James Bradley's new novel Ghost Species is a beautiful and deeply affecting exploration of connection and loss in an age of planetary trauma. Set against the backdrop of hastening climate catastrophe, a group of scientists are working to re-engineer the climate by resurrecting extinct species. The protagonist Kate becomes enmeshed in another, more clandestine program to recreate our long-lost relatives, the Neanderthals. But when the first of the children, a girl called Eve, is born, Kate finds herself torn between her growing love for Eve and her obligations to the project, and makes a decision that will alter her and Eve's lives forever. In this Conversations from Byron podcast, James speaks with Sophie Cunningham about the writing process and his hopes for the book. James delves into some of the central questions of Ghost Species: deep time, ethics and what it means to be human. They discuss grief in both a personal and global context, from climate grief, to pandemic grief and the very personal grief of losing a parent.

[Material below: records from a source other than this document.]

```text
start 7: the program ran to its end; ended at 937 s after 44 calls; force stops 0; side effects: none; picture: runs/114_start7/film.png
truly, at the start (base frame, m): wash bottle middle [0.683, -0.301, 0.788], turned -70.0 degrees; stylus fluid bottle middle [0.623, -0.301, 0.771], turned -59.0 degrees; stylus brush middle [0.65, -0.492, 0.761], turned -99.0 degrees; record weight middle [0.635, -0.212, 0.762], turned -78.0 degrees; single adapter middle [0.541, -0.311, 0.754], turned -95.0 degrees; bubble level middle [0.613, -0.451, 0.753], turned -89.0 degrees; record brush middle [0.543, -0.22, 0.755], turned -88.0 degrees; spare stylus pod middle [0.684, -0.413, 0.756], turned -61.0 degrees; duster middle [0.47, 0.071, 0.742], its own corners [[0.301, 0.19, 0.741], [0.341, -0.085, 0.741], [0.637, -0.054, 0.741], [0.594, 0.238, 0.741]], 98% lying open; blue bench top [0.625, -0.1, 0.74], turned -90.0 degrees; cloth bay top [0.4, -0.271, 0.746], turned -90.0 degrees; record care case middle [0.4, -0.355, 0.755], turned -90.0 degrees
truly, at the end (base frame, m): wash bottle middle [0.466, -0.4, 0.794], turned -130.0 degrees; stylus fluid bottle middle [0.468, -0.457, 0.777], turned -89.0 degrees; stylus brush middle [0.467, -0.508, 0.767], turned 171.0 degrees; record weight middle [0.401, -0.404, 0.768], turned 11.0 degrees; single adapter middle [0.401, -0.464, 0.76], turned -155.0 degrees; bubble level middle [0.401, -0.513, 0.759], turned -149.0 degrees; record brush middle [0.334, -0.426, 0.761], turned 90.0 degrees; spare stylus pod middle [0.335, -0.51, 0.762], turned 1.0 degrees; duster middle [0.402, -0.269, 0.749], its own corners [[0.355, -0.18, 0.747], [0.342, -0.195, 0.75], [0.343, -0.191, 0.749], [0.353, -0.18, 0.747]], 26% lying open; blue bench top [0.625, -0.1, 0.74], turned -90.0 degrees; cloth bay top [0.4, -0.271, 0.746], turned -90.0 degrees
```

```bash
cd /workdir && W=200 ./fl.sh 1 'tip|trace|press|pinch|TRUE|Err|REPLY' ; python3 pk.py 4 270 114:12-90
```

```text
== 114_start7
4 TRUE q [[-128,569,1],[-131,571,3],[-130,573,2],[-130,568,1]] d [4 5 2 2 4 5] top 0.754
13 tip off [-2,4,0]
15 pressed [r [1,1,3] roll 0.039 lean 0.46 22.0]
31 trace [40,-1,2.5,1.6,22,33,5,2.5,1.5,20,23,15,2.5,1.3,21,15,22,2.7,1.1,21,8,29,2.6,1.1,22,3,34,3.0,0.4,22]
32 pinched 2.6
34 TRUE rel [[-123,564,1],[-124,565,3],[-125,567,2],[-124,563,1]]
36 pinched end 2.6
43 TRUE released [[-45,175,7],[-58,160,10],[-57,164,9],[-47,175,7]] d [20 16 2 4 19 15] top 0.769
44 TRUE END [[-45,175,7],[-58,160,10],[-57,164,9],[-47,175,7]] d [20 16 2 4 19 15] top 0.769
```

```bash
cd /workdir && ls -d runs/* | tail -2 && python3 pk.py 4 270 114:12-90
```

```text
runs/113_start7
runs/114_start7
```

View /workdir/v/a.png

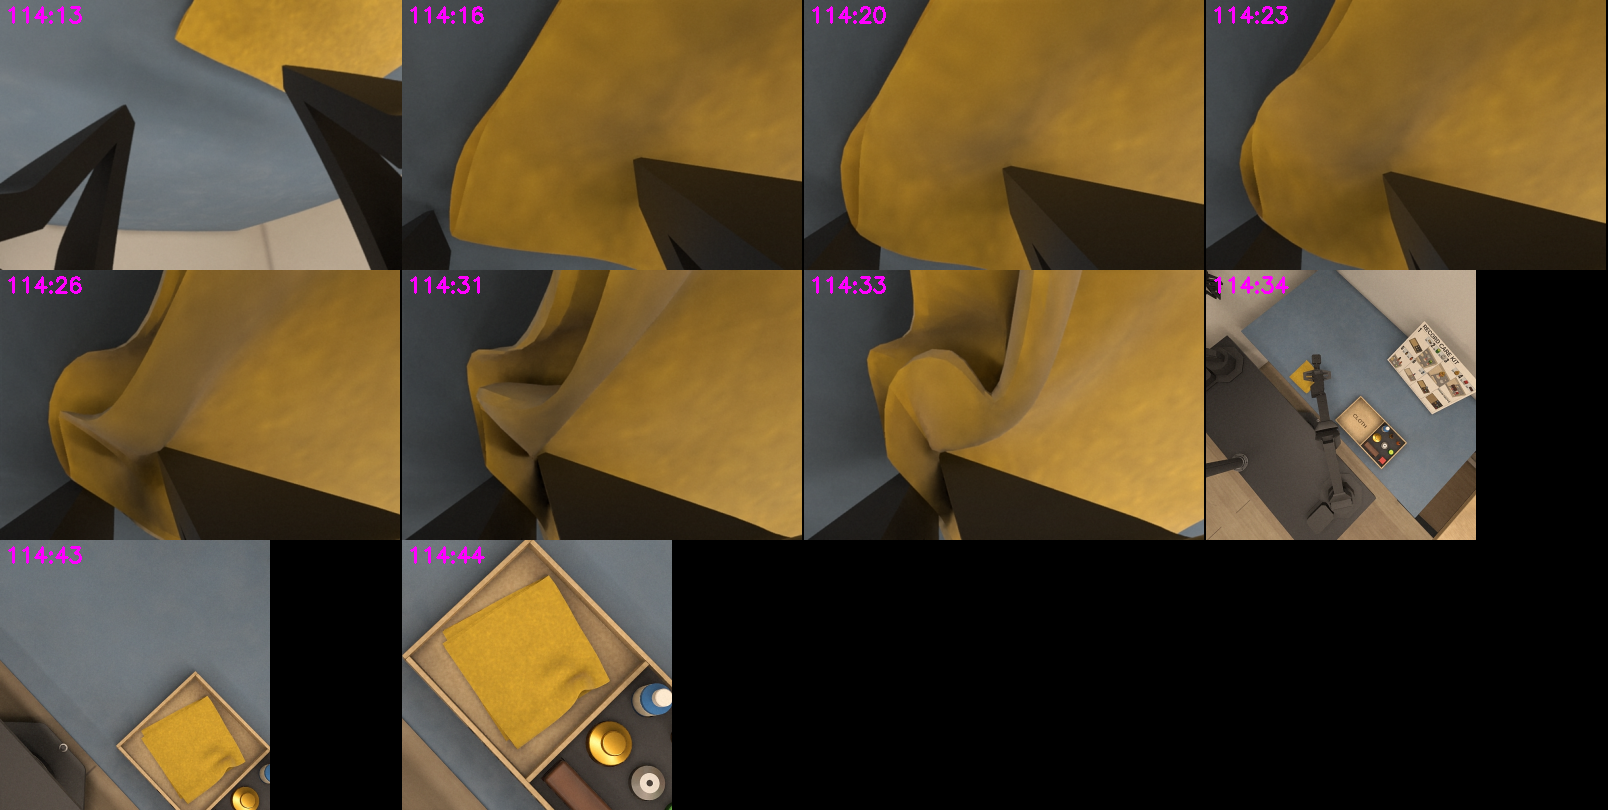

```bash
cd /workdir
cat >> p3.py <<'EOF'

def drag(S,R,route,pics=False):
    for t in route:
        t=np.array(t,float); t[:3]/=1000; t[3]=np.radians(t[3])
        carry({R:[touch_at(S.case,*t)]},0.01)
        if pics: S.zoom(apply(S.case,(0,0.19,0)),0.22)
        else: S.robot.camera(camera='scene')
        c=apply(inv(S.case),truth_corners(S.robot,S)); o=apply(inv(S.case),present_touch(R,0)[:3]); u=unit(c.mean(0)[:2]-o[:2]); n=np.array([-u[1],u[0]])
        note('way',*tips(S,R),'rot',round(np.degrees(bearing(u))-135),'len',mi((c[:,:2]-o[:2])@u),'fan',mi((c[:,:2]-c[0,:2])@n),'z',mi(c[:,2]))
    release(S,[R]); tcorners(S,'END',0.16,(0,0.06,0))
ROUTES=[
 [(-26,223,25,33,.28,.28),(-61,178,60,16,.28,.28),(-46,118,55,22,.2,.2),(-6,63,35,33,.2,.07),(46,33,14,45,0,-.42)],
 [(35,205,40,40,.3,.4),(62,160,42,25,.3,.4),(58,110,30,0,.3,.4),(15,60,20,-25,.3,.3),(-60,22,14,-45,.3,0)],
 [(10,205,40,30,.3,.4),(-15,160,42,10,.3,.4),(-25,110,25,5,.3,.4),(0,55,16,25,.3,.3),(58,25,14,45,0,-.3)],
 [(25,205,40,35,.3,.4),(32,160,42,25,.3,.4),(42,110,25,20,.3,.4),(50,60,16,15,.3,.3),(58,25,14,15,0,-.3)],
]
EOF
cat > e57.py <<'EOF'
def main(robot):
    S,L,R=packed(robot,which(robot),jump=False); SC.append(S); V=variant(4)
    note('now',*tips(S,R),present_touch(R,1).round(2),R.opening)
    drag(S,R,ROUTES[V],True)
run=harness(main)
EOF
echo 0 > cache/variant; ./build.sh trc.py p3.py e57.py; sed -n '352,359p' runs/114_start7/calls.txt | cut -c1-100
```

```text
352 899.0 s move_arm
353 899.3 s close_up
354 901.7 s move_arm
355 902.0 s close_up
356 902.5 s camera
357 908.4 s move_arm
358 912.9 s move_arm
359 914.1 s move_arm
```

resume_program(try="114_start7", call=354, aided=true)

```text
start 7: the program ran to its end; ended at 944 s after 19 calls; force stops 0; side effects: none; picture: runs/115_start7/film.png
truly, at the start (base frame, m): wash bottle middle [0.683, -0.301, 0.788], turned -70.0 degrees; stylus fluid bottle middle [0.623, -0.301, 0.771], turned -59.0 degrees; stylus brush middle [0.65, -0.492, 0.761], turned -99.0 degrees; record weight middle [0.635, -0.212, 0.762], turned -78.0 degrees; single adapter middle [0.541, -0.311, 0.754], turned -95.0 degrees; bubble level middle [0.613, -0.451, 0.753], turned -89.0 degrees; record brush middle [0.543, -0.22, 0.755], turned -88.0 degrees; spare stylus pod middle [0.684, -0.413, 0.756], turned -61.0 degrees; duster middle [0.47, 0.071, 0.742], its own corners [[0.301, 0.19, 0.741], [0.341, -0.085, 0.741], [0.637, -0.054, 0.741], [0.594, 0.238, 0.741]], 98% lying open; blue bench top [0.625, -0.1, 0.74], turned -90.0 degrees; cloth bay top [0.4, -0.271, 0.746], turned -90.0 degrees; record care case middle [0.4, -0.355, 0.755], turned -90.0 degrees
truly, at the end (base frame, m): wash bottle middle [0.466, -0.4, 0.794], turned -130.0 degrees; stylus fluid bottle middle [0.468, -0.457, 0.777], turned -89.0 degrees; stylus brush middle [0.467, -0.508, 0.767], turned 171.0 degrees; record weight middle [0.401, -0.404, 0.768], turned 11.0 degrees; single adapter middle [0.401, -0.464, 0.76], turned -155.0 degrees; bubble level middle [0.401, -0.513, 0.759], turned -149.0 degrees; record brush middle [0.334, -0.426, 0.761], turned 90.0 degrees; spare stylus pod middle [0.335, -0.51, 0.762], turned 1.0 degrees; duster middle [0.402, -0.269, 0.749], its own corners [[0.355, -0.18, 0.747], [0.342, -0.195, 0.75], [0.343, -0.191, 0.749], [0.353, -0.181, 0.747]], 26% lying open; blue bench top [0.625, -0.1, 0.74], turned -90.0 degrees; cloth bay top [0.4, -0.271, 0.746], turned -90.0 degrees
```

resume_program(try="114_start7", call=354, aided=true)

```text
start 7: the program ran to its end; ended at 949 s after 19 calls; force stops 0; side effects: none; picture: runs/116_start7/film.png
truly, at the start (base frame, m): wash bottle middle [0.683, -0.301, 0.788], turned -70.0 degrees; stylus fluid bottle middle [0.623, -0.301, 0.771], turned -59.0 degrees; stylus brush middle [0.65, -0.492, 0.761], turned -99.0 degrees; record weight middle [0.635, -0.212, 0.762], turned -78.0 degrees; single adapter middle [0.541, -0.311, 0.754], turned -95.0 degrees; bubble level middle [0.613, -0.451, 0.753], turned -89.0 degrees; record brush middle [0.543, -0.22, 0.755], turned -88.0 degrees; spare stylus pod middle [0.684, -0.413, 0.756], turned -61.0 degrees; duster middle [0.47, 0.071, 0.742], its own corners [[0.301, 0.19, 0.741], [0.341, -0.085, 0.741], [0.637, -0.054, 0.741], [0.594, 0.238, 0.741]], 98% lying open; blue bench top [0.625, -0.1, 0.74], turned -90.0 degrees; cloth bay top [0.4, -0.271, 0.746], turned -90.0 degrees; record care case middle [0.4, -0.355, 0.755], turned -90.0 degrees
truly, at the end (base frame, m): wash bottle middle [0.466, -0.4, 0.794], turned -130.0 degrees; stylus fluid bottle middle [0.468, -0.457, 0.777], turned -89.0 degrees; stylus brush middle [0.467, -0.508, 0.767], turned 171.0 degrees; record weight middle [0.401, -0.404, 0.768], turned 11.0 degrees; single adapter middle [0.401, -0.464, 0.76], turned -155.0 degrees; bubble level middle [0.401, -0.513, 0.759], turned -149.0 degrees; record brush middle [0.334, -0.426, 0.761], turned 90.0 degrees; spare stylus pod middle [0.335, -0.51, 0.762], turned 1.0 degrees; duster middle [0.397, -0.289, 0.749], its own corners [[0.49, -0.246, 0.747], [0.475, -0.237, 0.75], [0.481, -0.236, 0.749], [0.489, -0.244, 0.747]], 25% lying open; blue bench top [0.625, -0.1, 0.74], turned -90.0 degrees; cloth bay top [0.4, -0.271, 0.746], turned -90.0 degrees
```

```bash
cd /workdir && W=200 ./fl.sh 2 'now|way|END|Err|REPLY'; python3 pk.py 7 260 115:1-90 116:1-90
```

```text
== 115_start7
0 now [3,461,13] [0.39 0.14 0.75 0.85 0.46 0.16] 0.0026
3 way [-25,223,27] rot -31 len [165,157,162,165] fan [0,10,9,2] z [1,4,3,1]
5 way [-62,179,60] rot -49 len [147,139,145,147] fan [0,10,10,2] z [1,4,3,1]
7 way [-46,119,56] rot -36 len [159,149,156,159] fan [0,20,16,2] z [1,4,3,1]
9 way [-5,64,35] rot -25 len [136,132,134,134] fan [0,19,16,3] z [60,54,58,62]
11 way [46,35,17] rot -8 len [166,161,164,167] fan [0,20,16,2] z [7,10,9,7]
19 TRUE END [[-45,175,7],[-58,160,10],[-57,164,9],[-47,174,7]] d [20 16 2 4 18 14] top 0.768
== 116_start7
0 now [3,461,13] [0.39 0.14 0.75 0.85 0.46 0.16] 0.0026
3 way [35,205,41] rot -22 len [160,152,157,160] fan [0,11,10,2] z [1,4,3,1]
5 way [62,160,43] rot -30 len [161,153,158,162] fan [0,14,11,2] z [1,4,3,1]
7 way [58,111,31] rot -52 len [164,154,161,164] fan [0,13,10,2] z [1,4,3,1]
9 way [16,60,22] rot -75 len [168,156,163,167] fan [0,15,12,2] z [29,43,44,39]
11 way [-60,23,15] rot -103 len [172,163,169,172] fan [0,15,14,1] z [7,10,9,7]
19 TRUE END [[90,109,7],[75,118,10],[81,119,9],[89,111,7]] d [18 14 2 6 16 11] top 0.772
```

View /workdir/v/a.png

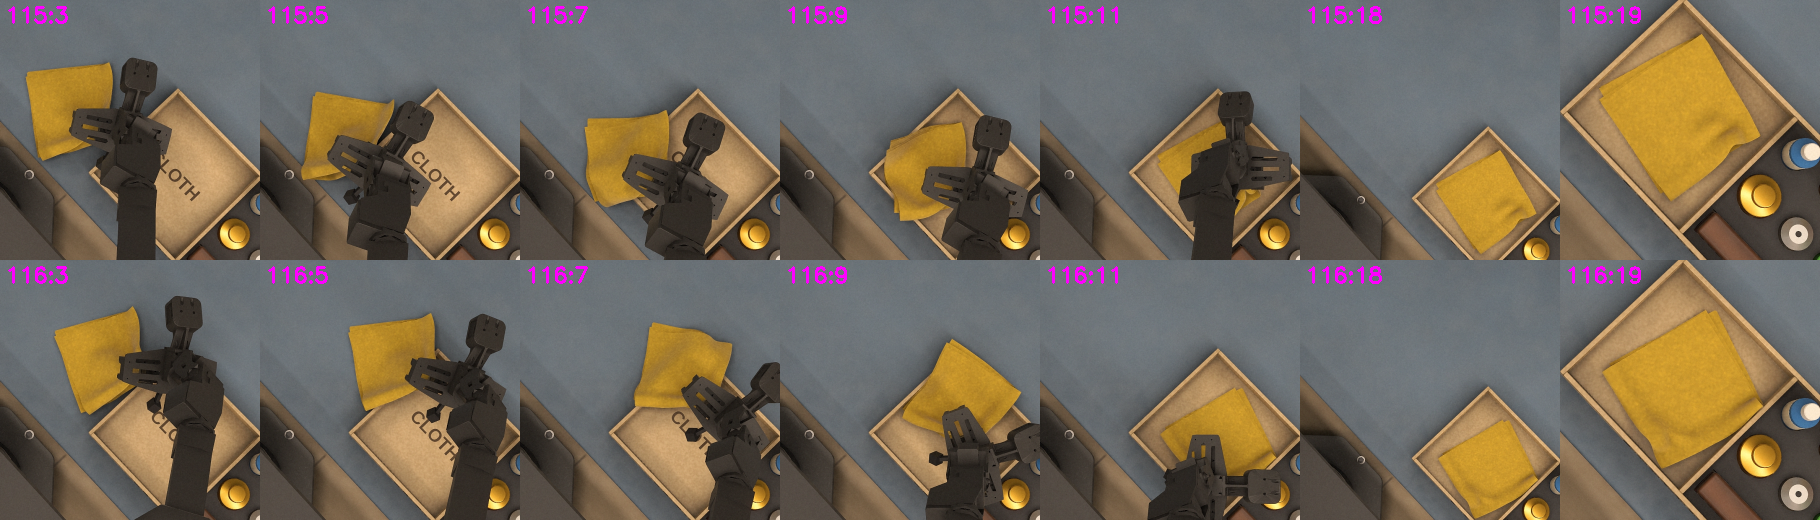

Journalist Jess Hill‘s now Stella Award-winning book 'See What You Made Me Do', calls for a radical rethink on how we see and deal with domestic abuse in Australia. She spoke to Margot Saville at the 2019 Byron Writers Festival about the three somewhat harrowing years she spent writing the book, and how it changed her perception of the issue.
Our fascination with fire goes back millennia and with changing climate conditions, fire will only take greater hold on our collective psyche. This important session brings together 'The Arsonist' author Chloe Hopper, fire historian Stephen Pyne and RFS veteran Peter Watt to discuss our evolving relationship with fire and how to better work WITH fire, rather than against it.